The emotional toll of cancer surveillance cannot be overstated. “Unless you are a physician or a cancer patient, many people do not realize that patients often live under a cloud of uncertainty throughout their entire journey,” Richard Chen, MD, executive vice president of R&D, and chief medical officer, told Inside Precision Medicine. “This uncertainty includes questions like whether the cancer is still present after treatment, if there are small traces remaining, and whether the treatment is effective.”
Christopher Hall, chief executive officer and president of Personalis, has experienced this psychological purgatory for years with his dad, who is 16 years into cancer and recurrence testing with imaging. “Every six months, we inhale deeply as they perform the scans,” Hall told Inside Precision Medicine. “We live with fear because we know they’re not very sensitive. When it does come back, it’s probably going to be too late.”

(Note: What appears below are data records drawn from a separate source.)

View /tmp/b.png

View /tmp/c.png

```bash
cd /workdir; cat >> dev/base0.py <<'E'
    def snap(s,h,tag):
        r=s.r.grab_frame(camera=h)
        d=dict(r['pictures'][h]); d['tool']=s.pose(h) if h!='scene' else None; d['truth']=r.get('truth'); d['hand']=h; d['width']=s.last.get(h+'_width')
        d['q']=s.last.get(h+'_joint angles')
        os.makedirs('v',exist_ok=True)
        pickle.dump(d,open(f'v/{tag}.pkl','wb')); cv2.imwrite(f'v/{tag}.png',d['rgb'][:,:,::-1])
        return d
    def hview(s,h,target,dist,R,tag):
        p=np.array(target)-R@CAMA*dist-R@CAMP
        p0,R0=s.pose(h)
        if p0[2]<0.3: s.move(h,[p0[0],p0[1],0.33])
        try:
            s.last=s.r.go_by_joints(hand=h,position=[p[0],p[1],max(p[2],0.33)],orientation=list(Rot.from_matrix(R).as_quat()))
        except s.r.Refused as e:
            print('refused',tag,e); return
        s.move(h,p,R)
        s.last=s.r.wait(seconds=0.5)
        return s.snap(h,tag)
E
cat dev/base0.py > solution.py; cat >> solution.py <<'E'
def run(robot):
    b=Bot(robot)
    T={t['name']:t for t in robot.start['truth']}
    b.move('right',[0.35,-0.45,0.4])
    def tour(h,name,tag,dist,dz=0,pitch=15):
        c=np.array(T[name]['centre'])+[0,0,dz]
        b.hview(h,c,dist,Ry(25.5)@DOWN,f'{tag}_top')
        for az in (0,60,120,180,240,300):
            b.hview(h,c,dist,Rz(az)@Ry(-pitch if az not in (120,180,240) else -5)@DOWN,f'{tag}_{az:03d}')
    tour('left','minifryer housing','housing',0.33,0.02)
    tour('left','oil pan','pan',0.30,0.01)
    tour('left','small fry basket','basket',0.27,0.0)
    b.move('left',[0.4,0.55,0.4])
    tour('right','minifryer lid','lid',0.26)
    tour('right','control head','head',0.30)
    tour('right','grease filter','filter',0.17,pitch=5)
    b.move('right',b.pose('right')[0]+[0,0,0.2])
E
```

The growing field of minimal residual disease (MRD) testing changes that dynamic—not by eliminating fear, but by replacing uncertainty with information. By detecting tiny fragments of circulating tumor DNA (ctDNA) in the bloodstream, these tests offer molecular evidence of whether residual disease remains—or whether new disease is emerging. A negative ctDNA test can offer far more reassurance than a clean scan; a positive test can provide an early warning long before that cancer becomes visible.Â
Now, new data from Personalis suggest that the company’s ultra-sensitive NeXT Personal test can detect recurrence in non-small cell lung cancer (NSCLC) far before radiographic imaging. The results, published in Cell, are based on one of the biggest and most comprehensive MRD datasets ever assembled in the field of lung cancer, and they show that molecular relapse occurred in some cases years before radiographic detection.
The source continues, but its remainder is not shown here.